Accurate detection and discrimination of pollutant gases using a temperature modulated MOX sensor combined with feature extraction and support vector classification

Gas detection and discrimination have been, until recently, sensors-specific, with different sensors and techniques used for each of the gases. In this work, we describe a novel approach relying on a single physical sensor in conjunction with data-driven algorithms for detecting the presence of one of the three dangerous gases: CO, NO2, and O3 individually or in mixtures. The approach uses a single Metal Oxide (MOX) sensor coupled with two heaters in its hardware part.

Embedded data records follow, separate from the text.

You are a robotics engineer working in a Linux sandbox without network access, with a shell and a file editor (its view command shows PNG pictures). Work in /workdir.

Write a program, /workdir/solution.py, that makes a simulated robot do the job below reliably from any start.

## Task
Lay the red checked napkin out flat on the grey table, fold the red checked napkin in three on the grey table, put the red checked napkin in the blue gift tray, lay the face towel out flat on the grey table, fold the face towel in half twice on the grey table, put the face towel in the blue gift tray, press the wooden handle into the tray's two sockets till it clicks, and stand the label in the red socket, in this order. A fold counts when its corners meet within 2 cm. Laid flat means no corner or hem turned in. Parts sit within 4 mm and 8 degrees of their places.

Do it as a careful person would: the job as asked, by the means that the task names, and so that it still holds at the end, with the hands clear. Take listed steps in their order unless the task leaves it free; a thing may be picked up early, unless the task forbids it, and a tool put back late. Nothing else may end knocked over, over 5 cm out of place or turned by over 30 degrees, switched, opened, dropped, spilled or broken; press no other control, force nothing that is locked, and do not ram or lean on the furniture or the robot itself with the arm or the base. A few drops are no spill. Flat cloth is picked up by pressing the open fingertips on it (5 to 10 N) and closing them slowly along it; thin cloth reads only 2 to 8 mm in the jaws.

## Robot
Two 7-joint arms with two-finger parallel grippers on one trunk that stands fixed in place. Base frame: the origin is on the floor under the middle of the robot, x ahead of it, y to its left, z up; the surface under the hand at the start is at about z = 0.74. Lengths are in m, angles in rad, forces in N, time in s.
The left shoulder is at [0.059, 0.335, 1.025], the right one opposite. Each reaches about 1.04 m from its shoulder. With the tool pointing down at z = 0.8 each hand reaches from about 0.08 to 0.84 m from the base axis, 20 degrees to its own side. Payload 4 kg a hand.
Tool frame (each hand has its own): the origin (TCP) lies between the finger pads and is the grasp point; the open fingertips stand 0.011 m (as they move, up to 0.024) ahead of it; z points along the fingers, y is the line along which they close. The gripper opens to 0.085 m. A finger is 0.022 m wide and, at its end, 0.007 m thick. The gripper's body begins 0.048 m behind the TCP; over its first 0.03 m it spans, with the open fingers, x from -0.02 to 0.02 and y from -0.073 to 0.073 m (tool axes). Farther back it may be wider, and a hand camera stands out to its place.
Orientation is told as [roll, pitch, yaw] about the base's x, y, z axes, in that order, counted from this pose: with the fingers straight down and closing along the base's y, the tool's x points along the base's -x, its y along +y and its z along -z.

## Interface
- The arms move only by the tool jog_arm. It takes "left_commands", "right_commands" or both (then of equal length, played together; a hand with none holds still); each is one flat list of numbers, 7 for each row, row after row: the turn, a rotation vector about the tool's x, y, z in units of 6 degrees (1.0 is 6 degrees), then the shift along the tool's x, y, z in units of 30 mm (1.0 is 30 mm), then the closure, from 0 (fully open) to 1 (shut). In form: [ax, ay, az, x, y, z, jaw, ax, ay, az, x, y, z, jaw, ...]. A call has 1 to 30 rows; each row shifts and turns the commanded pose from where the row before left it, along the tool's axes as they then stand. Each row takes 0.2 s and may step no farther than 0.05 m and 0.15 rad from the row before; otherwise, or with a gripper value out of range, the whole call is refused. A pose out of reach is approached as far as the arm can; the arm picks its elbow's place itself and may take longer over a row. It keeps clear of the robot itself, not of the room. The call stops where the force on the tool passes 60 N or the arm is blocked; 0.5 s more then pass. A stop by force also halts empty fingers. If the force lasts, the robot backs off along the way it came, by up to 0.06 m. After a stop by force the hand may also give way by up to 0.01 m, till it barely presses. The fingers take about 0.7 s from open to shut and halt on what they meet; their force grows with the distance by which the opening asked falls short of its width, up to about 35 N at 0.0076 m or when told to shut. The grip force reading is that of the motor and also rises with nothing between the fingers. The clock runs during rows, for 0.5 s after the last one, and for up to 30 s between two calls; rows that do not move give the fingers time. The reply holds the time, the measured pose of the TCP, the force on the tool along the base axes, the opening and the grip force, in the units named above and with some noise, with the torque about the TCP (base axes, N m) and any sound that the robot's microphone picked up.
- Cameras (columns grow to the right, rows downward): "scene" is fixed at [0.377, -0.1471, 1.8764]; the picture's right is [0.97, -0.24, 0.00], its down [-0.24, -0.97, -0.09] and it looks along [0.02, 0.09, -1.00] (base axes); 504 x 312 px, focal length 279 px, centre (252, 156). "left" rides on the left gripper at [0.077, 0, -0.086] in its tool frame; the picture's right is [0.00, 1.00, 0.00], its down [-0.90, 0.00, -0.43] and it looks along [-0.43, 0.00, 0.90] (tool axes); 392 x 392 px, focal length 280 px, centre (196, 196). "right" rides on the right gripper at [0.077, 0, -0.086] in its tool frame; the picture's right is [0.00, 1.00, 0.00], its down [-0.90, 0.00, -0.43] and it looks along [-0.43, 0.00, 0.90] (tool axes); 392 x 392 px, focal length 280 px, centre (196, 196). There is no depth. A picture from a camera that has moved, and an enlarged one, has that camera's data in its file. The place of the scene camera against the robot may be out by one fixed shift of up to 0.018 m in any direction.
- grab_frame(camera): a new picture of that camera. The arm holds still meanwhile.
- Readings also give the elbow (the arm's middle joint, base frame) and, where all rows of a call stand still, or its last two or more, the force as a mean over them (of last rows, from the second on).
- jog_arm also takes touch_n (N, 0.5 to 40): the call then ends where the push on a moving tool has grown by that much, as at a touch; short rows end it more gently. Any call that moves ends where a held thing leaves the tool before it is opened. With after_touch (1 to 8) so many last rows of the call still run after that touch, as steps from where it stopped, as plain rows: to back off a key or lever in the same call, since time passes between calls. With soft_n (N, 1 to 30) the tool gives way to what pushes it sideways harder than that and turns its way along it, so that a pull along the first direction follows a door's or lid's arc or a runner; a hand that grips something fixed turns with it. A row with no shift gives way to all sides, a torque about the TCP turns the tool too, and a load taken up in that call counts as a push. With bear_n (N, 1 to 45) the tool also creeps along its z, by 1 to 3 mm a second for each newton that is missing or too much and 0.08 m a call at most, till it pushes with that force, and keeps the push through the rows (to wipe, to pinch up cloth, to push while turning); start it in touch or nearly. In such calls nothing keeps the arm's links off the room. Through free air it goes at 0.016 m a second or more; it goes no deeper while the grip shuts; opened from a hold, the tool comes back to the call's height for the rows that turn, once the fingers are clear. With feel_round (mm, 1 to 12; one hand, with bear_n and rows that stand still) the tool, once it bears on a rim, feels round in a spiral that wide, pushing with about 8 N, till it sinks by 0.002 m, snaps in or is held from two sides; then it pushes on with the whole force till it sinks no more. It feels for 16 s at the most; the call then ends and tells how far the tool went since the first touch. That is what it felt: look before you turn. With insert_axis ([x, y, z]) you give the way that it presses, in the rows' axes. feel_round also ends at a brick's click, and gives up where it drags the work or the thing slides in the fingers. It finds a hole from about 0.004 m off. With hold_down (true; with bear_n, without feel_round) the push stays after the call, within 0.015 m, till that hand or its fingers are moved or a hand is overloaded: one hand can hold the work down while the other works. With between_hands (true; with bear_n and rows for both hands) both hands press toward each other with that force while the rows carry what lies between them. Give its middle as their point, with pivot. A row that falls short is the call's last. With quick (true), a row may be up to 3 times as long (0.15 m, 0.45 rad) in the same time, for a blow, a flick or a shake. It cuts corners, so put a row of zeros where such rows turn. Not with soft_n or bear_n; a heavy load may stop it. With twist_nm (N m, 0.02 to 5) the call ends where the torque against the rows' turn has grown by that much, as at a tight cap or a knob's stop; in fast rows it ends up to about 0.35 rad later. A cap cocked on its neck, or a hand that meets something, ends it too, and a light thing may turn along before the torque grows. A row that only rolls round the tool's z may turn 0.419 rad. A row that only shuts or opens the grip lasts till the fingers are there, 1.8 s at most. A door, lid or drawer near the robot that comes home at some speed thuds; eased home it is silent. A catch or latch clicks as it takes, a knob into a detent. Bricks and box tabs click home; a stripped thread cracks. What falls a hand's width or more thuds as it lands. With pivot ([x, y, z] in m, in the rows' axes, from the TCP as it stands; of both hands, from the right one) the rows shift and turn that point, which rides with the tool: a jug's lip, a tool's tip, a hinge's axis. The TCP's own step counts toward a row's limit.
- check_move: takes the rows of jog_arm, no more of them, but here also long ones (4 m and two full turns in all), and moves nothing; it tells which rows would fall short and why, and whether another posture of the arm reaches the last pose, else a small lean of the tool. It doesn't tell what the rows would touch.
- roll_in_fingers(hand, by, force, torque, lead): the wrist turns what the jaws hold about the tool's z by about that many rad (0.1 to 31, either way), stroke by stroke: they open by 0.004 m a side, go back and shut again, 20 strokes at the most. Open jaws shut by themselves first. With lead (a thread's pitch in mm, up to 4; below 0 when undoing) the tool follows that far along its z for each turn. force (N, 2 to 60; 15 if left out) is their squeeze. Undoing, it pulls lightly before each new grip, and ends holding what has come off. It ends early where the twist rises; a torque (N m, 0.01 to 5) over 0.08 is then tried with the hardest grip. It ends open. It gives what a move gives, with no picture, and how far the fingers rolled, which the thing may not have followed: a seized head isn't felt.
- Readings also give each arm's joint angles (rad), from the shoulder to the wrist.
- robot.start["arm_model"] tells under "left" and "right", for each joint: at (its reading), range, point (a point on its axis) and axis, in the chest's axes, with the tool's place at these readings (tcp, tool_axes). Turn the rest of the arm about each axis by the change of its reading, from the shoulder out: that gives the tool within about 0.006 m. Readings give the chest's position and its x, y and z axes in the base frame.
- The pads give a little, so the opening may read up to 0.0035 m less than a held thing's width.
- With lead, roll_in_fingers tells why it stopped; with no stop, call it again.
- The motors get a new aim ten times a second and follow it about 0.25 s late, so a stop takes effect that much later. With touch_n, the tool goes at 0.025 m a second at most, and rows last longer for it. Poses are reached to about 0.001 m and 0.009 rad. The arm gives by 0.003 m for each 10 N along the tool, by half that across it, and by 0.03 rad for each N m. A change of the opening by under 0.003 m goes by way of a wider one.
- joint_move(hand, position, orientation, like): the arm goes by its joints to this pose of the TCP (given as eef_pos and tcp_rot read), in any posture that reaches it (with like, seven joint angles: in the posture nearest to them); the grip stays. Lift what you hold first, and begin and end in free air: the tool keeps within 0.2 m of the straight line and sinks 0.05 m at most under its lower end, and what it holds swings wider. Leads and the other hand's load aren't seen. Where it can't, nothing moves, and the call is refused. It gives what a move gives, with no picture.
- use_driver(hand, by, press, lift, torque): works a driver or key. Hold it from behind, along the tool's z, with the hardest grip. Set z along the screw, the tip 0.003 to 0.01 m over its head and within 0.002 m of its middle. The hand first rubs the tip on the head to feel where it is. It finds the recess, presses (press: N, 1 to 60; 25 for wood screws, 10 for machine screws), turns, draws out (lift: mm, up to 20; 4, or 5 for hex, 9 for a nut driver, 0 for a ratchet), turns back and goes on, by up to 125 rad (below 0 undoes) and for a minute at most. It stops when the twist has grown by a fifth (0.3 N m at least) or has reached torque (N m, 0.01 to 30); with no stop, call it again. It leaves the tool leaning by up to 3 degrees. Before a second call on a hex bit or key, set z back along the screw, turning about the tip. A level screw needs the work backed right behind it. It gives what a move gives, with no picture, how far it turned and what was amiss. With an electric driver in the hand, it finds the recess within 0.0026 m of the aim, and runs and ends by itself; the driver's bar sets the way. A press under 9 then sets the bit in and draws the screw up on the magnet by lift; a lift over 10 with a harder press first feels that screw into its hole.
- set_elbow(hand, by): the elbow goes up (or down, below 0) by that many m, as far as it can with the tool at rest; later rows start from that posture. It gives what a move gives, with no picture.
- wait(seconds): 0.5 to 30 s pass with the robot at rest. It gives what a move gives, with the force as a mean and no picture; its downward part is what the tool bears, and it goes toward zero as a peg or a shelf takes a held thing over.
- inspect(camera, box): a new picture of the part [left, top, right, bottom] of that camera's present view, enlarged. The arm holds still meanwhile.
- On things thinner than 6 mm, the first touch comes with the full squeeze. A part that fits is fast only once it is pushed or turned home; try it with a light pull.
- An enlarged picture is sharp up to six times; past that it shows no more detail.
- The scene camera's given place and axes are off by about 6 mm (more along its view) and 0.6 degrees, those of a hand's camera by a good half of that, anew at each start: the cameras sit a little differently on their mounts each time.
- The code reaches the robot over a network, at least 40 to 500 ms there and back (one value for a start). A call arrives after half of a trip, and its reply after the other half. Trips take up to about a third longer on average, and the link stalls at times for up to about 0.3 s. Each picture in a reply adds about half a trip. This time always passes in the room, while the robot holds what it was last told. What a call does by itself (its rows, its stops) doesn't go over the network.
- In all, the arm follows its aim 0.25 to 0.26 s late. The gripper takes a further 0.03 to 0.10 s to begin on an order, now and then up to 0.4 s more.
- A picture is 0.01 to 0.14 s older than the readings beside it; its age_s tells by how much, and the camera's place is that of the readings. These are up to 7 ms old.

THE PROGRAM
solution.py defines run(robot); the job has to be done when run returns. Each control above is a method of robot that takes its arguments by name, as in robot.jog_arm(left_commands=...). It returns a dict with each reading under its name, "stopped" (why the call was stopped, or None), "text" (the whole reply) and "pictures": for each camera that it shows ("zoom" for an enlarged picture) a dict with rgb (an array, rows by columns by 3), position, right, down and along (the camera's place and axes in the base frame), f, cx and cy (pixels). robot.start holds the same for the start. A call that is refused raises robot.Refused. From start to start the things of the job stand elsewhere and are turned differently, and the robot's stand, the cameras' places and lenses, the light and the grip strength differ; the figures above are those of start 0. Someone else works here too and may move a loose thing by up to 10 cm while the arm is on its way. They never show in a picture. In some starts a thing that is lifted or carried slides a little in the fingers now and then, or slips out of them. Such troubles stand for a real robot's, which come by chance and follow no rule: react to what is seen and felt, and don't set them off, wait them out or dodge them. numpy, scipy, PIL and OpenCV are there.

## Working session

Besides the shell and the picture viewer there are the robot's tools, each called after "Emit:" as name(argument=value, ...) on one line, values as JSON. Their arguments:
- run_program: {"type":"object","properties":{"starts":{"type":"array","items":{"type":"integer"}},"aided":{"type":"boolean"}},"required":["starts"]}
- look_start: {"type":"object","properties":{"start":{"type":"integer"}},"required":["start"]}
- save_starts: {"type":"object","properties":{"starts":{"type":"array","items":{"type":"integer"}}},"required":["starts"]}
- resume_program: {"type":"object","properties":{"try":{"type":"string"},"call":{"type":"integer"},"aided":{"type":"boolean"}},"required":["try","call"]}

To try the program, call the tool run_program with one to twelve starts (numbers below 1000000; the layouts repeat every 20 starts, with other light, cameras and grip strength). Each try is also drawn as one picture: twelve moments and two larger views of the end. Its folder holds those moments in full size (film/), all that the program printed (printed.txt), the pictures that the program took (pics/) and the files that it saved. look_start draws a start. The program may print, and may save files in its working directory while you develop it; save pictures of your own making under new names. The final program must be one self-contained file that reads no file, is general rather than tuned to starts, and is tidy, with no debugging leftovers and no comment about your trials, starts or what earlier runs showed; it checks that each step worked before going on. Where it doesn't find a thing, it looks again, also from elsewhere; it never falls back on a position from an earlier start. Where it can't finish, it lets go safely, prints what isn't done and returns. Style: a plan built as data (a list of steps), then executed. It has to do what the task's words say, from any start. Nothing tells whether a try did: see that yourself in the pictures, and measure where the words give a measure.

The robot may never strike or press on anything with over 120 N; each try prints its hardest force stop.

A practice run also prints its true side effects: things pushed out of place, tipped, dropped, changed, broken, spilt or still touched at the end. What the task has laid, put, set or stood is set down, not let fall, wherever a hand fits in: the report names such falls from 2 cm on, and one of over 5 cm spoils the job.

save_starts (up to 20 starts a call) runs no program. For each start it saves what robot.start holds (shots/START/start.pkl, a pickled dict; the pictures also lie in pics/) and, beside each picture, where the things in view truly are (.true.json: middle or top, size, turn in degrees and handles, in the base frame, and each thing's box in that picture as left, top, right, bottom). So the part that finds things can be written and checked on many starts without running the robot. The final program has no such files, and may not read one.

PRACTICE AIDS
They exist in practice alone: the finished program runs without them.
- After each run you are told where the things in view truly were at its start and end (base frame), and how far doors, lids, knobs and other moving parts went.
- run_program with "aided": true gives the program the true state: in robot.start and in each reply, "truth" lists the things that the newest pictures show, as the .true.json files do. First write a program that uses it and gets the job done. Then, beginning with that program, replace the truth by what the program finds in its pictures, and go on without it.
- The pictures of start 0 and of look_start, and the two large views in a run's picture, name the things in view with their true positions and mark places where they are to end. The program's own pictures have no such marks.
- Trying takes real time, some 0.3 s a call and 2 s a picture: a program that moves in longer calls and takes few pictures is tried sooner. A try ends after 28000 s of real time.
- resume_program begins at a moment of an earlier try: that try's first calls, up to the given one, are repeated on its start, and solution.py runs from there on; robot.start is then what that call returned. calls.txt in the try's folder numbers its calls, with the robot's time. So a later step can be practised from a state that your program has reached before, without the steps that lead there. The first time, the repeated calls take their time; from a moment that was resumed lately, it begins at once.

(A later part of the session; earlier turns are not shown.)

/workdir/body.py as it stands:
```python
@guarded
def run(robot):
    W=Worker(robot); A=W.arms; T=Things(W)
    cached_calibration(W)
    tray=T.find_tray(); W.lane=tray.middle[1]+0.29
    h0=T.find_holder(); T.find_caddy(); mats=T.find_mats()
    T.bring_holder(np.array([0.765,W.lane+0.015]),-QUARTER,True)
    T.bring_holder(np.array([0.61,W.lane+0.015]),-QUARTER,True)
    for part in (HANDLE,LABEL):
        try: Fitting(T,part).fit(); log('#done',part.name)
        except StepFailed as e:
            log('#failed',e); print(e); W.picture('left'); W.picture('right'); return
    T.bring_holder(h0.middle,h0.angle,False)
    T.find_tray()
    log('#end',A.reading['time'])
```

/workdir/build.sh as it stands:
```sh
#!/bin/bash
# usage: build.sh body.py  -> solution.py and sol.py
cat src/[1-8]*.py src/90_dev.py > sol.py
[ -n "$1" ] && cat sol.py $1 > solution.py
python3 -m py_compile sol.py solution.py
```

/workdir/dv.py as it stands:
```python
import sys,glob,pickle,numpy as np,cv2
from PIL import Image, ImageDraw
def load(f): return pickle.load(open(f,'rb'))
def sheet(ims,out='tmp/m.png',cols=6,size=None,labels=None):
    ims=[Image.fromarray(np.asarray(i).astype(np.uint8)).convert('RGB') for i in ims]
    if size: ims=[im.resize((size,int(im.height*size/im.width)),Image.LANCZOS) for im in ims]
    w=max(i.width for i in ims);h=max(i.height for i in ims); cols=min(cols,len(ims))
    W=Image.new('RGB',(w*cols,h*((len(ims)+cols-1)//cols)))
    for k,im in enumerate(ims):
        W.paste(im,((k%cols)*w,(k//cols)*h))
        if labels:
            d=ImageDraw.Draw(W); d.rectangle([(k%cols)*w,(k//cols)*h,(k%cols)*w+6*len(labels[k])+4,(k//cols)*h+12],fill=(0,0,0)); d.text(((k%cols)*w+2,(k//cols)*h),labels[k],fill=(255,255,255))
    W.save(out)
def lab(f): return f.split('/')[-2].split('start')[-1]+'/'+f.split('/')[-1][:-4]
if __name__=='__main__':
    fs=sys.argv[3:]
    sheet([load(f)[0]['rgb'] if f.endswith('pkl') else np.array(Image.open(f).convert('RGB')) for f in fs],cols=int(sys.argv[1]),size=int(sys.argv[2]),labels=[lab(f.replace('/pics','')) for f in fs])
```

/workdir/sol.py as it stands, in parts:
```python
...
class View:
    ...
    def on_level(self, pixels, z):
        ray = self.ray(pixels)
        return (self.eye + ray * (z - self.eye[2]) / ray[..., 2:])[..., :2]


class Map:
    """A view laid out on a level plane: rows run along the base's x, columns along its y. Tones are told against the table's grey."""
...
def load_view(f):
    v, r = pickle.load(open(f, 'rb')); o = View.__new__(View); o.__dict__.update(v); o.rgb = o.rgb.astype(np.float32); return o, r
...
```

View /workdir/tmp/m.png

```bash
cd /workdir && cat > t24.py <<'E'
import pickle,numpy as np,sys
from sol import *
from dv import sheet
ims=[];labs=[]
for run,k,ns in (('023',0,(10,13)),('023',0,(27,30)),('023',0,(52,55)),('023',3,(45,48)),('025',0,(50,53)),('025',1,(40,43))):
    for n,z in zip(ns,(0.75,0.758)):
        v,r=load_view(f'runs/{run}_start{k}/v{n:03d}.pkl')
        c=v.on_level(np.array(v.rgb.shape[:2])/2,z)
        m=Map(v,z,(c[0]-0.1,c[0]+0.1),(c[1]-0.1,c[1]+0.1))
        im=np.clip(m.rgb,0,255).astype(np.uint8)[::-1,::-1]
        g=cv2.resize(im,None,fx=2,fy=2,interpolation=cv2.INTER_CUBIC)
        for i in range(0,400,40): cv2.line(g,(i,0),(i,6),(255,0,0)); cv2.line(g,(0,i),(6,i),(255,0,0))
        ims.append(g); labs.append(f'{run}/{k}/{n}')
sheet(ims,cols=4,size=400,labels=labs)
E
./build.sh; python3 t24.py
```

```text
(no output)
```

Then, its software part uses a supervised machine learning model. The sensor is exposed to the different gases and their mixtures and would react accordingly with a change in its electric signals. These raw signals, along with the readings from the heaters, constitute the primary dataset for the discrimination. To further enhance the classification results, the raw dataset is augmented by calculating several time-domain features of each of the measurements. Then, the features are ranked, and the ones with the best results to solve the classification problem are selected. Once the pretreatment of the data is finished, the selected features are used to train and validate a multi-Support Vector Machine model. Finally, the results showcased in this paper highlight the effectiveness of the proposed approach.

Automated summary

The approach described in this work utilizes a single physical sensor and data-driven algorithms to detect the presence of the dangerous gases CO, NO2, and O3 individually or in mixtures. By ranking and selecting the best features, a multi-Support Vector Machine model is trained and validated to further enhance classification results, showcasing the effectiveness of the proposed approach in gas detection and discrimination.